Vet Connect: Weight Loss in Horses


Whenever we think about changes in body weight, there is a specific thought process used to identify the reasons for it. This approach is based on an understanding of the balance between a given horse’s energy intake and energy output. Weight loss results from an imbalance between caloric intake and expenditure of energy. Factors that affect either (or both) intake and outflow will change the balance and affects a horse’s weight. If there is more energy expenditure than caloric intake, a horse will lose weight. 

In order to determine whether a horse is underweight or not, it is first important to know what their optimal weight should be. This is a very subjective assessment. The closest we can come to making an objective judgment is through an established Body Condition Score System, which rates horses on a scale of 1-9. On this scale, 1 is emaciated and 9 is obese. Body condition scores of 5 to 6 are considered optimal. This system is based on assessment of the muscle and fat that cover the bony landmarks of the body, especially of the top-line and ribs. 

Healthy body systems and metabolism results in the nutrients in the bloodstream being processed, with the necessary energy used and the remainder put into body stores in the form of complex sugars, muscle, and fat. Anything that decreases nutritional intake, with all else being equal, will result in weight loss. Therefore, the most common reasons for weight loss in horses are: 

  • Inadequate feed intake or feed quality mismatched to nutritional needs. 
  • Inadequate processing of feed resulting from dental problems. 
  • Parasite infestation. Parasites compete for nutrition and cause damage to the intestinal tract, which decreases the absorption of nutrients. 
  • Aside from dental abnormalities, older horses simply have more difficulty assimilating nutrients from their intestinal tract. For that reason, they require more easily digestible and absorbable feeds.
  • Disease- Sick animals lose weight because energy is needed to heal or fight infection; this is often made worse because they tend not to eat as much. 
  • Animals in chronic pain also lose weight. Tumors are a common cause of weight loss in older horses. Many tumors secrete substances that directly cause weight loss by breaking down body stores of energy. 

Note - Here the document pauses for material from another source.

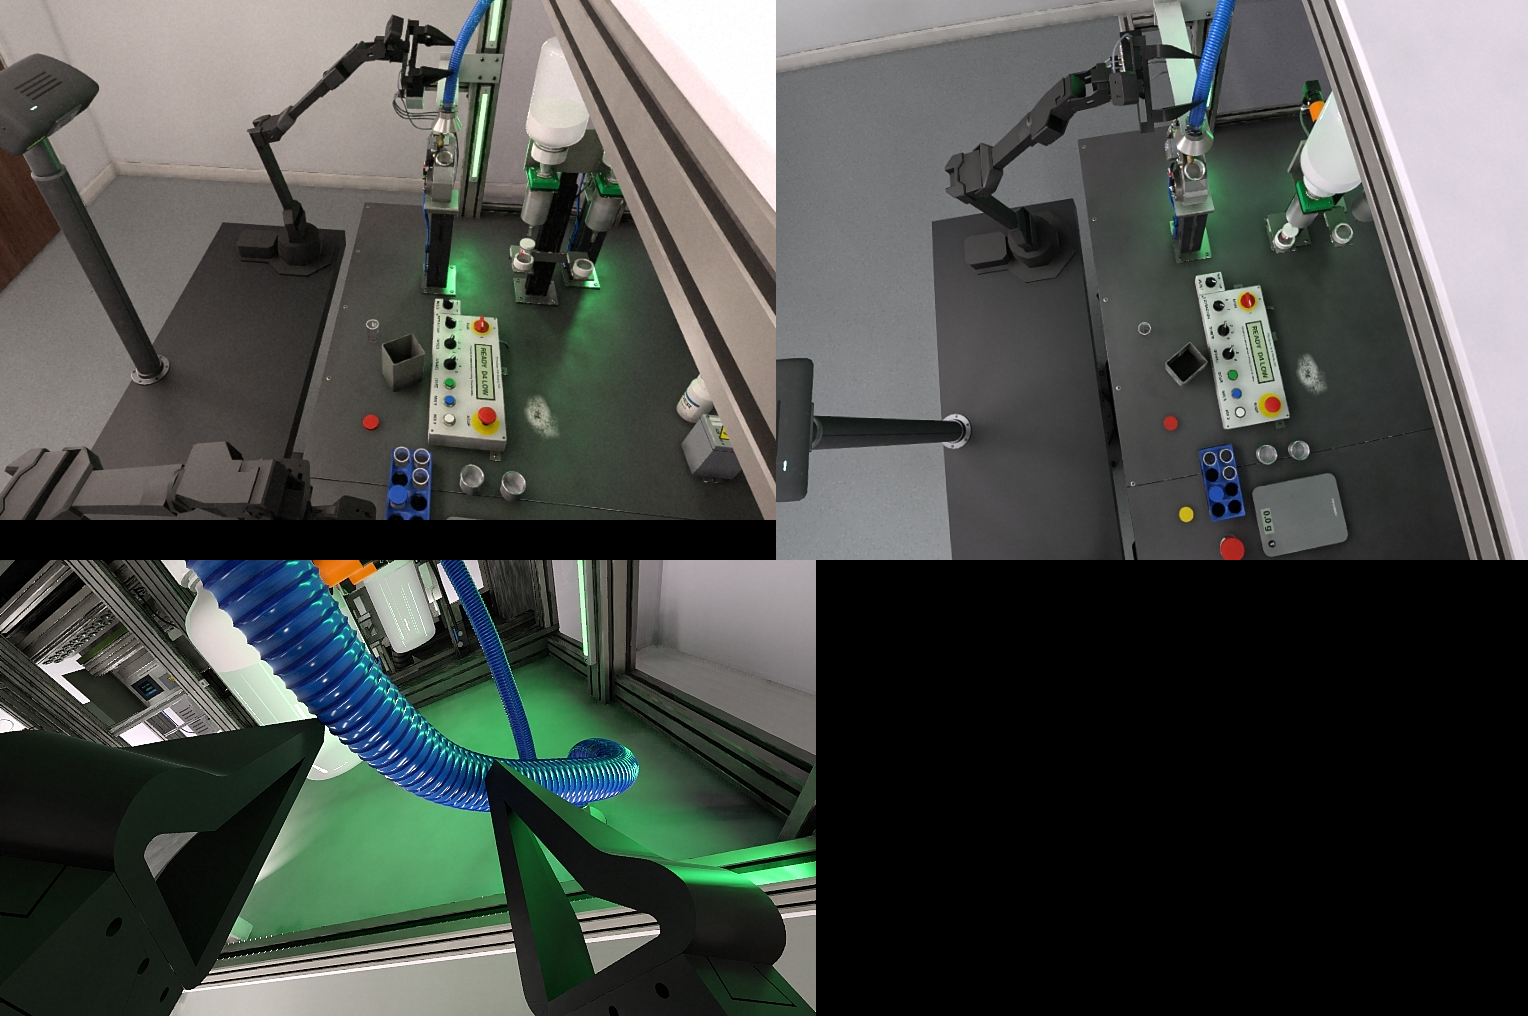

When designing a feeding program, keep in mind the basic metabolic differences among breeds and individuals. A young thoroughbred racehorse will be a much “harder keeper” than a 10-year-old pony gelding. Breeding stallions, late-term pregnant mares and lactating mares are all fed to account for their additional energy expenditures. Within breeds, certain individuals will be harder keepers than others. The basis of most equine feeding programs is good quality forage or hay. Many idle horses without special needs maintain healthy weight on grass hay alone. Make sure all horses are on an appropriate parasite control program, and keep them all in good dental health. It is always best to work with your veterinarian to identify and treat underlying health problems causing weight loss.